『マチベン』感想文 ― 2006/04/25
かっこいい女、かわいい男
世は弁護士ブーム。バラエティや報道、ワイドショーなんかの番組には、有名弁護士がゲストやレギュラーで出演し、この4月からは民放NHKを含め、弁護士を題材にしたドラマが3本も始まった。前から法廷物はわりと好きで、推理あるなしに関わらず好んで見ることが多かったが、今回興味がわいたのは、NHKの「マチベン」とTBS系の「弁護士のクズ」。 アサヒ系の「七人の女弁護士」は、7人もの美人(ひとり美人とは言えないのがいるが)弁護士という設定がまず明らかに嘘くさいので最初からあまり興味はなかった。ところが、「弁護士のクズ」は裏番組で「きよしとこの夜」があるので視聴を断念。 主演豊川悦司ということで、結構見たかったんだけど、今更ビデオテープに録画する気にはなれなかったので断念した。HDD録画に慣れちゃうとマズいね…。ちなみにもちろん「きよしとこの夜」はHDD録画している。こちらはトーンダウンしちゃってちと悲しいのだけれどTT
さて、残ったのは「マチベン」。江角マキコ主演、井上由美子脚本の、マチベン=町の弁護士、つまり紹介者不要、手付金なしの成功報酬しかもらわないという、一般庶民にとって一番身近な弁護士を扱ったドラマである。井上由美子を調べてみたところ、何とあの松嶋菜奈子を世に送り出した、朝の連続テレビドラマ「ひまわり」でも、弁護士を扱ったドラマを手がけているみたいね。今回のドラマは、あの江角が颯爽と、キレのいいBGMに乗って、依頼者や同僚達と信念を戦わせながら、真実を探っていく、見ていて非常に爽快感のあるドラマとなっている。特に江角が素晴らしい。リアルの江角はバツイチで、今は2人目の夫との間に1人の子供がいるようだが、このマチベンでは、結婚しない女の理想的な女性像として描かれている。ドラマ自体は弁護士事務所と法廷、そして事件に関係する現場くらいしか出て来ないのだが、確か第1話で私は結婚もしてないし子供もいないと言っていたので、ずっと独身という設定なのだろう。 さすがの江角も40の峠を超え、美貌にはいささか陰りがあるが、そのキレはまだ失われていない。というか、正直彼女の顔の造作を美しいと思ったことはない。整ってはいるが、美人とは思わない。ましてや可愛いとも思わない。彼女の顔だちには華がないのだ。彼女から感じられるのは、花の微妙な色合いや曲線が描き出す美しさではなく、シンプルでスタイリッシュでクリーンな、まるでエアコンの効いた都会の新しいオフィスビルのようなキレイさなのだ。そのキレイな顔立ちと、今回の主役の勝気に真実を求め、信念を貫くという性格設定があいまって、今回の江角はかなりかっこいい。

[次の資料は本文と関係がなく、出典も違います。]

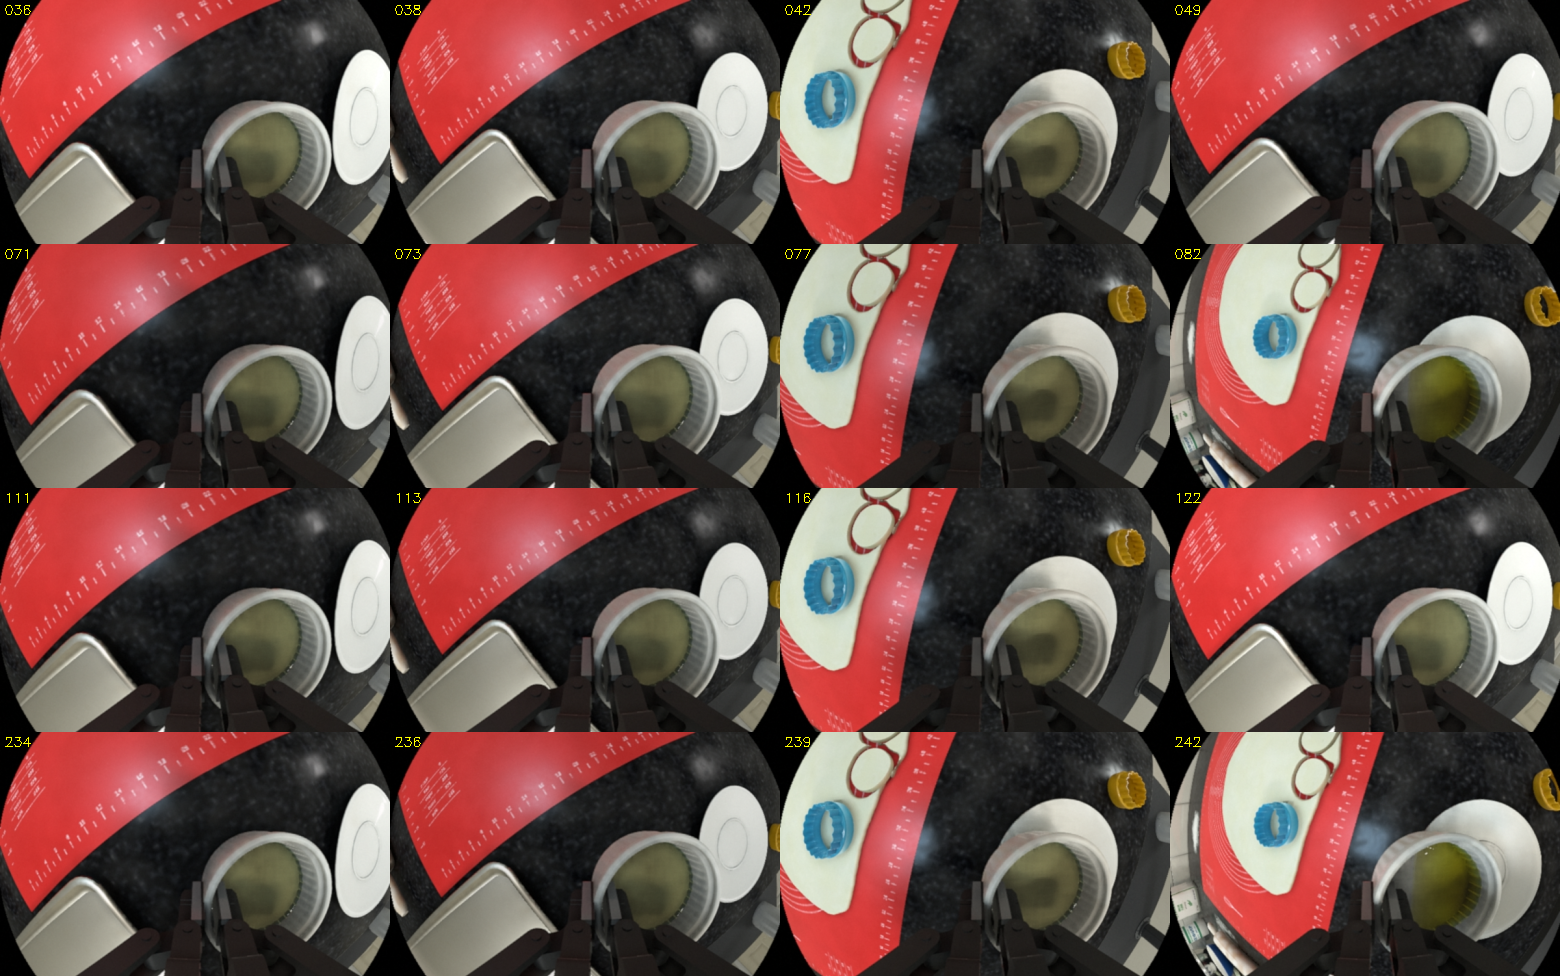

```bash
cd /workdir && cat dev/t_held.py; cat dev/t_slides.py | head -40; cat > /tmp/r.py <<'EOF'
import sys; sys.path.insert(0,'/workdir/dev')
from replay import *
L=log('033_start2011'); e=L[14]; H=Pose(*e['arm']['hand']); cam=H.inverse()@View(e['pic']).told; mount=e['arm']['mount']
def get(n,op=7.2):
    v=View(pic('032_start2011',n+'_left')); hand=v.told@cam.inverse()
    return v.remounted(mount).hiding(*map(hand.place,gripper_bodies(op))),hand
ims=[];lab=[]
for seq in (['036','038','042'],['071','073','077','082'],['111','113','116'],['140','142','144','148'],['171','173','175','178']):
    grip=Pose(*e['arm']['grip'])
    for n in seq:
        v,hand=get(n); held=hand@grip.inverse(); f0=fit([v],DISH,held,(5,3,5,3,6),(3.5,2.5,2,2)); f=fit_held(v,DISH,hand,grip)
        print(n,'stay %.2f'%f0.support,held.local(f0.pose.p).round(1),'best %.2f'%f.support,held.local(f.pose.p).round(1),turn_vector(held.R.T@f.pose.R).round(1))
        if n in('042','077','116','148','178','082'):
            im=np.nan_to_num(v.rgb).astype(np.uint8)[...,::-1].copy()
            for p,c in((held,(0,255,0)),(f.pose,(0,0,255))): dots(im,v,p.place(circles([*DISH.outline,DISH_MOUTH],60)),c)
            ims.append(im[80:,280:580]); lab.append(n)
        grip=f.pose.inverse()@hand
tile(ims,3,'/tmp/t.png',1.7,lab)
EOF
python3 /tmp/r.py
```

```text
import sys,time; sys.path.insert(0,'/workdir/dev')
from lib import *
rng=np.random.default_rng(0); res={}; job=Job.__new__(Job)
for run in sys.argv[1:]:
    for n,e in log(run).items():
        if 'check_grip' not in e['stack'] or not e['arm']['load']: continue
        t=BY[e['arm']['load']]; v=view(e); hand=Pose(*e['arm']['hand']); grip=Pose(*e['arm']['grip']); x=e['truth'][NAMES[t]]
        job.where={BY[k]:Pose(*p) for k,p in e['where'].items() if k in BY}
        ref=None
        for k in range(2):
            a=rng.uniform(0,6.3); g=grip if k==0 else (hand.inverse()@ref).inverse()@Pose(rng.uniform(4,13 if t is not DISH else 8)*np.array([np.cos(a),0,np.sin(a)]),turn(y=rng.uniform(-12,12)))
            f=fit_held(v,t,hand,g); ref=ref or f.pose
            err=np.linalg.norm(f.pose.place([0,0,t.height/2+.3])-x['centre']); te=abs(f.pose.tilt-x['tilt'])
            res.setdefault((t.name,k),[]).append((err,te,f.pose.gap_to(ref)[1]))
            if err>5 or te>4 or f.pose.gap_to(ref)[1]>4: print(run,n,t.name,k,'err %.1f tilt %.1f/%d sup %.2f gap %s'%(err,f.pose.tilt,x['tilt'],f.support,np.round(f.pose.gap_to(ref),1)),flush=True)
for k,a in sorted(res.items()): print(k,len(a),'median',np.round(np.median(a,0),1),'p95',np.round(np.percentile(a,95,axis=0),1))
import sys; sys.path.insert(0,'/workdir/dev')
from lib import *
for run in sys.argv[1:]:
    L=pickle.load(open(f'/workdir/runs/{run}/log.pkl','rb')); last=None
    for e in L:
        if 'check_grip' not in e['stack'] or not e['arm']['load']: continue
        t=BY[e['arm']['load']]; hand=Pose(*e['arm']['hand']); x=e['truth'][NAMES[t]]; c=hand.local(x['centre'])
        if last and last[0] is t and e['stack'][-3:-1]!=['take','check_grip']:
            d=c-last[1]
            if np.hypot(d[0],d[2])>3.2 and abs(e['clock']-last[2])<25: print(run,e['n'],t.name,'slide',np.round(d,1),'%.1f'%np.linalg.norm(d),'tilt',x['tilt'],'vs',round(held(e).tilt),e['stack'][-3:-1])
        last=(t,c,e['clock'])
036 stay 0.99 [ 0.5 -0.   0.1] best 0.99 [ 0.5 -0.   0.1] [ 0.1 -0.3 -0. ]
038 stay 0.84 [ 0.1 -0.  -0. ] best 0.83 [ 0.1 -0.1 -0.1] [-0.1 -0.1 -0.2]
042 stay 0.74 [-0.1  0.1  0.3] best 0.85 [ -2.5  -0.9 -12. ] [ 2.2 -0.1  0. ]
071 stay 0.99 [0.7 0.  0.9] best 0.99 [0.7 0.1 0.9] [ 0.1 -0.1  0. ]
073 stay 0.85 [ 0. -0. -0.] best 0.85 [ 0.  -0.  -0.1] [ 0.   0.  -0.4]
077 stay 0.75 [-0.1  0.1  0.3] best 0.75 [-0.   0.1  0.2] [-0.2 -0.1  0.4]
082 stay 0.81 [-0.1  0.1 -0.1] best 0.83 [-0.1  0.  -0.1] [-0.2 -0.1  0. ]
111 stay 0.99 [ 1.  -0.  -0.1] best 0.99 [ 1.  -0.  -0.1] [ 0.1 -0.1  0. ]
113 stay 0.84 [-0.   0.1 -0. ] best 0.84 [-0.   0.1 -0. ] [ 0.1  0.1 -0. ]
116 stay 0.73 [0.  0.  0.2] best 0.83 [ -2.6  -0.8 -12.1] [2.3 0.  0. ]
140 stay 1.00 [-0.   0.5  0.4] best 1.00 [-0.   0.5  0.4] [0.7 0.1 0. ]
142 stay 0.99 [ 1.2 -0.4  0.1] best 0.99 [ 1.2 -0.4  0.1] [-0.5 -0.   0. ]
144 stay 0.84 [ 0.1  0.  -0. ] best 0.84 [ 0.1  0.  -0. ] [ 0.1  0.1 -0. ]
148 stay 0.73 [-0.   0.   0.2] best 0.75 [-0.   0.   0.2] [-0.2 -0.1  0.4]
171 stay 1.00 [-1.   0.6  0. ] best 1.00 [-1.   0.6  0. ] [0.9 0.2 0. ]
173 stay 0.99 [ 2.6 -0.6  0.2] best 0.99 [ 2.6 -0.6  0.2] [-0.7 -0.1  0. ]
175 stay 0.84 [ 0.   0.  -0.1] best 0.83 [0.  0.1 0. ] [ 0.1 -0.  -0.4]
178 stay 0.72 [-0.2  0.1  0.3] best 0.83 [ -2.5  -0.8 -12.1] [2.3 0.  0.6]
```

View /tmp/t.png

女性をかっこいいと思えるのは、男をかわいいと思えるよりずっと稀である。どんなキャリアウーマンでも、大抵ドロドロとした私生活を抱えているもの。結婚していれば家族が重荷としてのしかかるし、独身なら男に翻弄されていたり、逆に男に相手にされないと寂しさを感じたりとか、特に独身女性への世間の風当たりは、独身男性よりずっと強い。「いきおくれ」「いかずごけ」という言葉は、女には使うけど男には使わないよね。男で独身の場合、なんていうんだろうか。ま、ともかく、このドラマの江角には、そういったどろどろした部分が微塵も感じられないのだ。肩で風を切って刑務所の高い塀を横に足早に歩く彼女は、まさにあえて結婚という選択肢を選ばなかった女性の象徴的な姿だ。唯一彼女が女性であると示しているセミロングの髪が、なびいたり頬にかかったりする様は、まるで戦いに赴く女神のようである。
それから、彼女に憧れて、有名弁護士事務所を退職してまで、彼女の所属する弱小事務所にやってきた弁護士を、最近では「新選組!」の土方歳三役で大好評を博した山本耕治が演じている。ハーバード大卒のエリートコースを進む弁護士だったが、ある事件をきっかけに彼女と知り合い、彼女の熱意や事件に対する姿勢に感銘を受け、自分の進む道に疑問を抱き、マチベンの扉をたたいたというわけ。彼女の一回りも年下である。こちらは、何の不自由もなく育った才能のあるイケメン男性が、自分の人生の中にはなかった何か熱いモノに出会ったのをきっかけに、自分の人生の転機を向かえるという感じだが、これがかわいいよね。蝶よ花よと育てられた箱入り娘の男性版のような人物が、器用に生きる道を捨て、ようやく自我に目覚め始めたという感じ。彼にも信念がないわけではないが、何かこう、人生経験に裏打ちされていない、嘘くさいものを感じてしまうのだが、これが一体彼女と知り合いマチベンを体験していくことにより、どう変化していくのか見物である。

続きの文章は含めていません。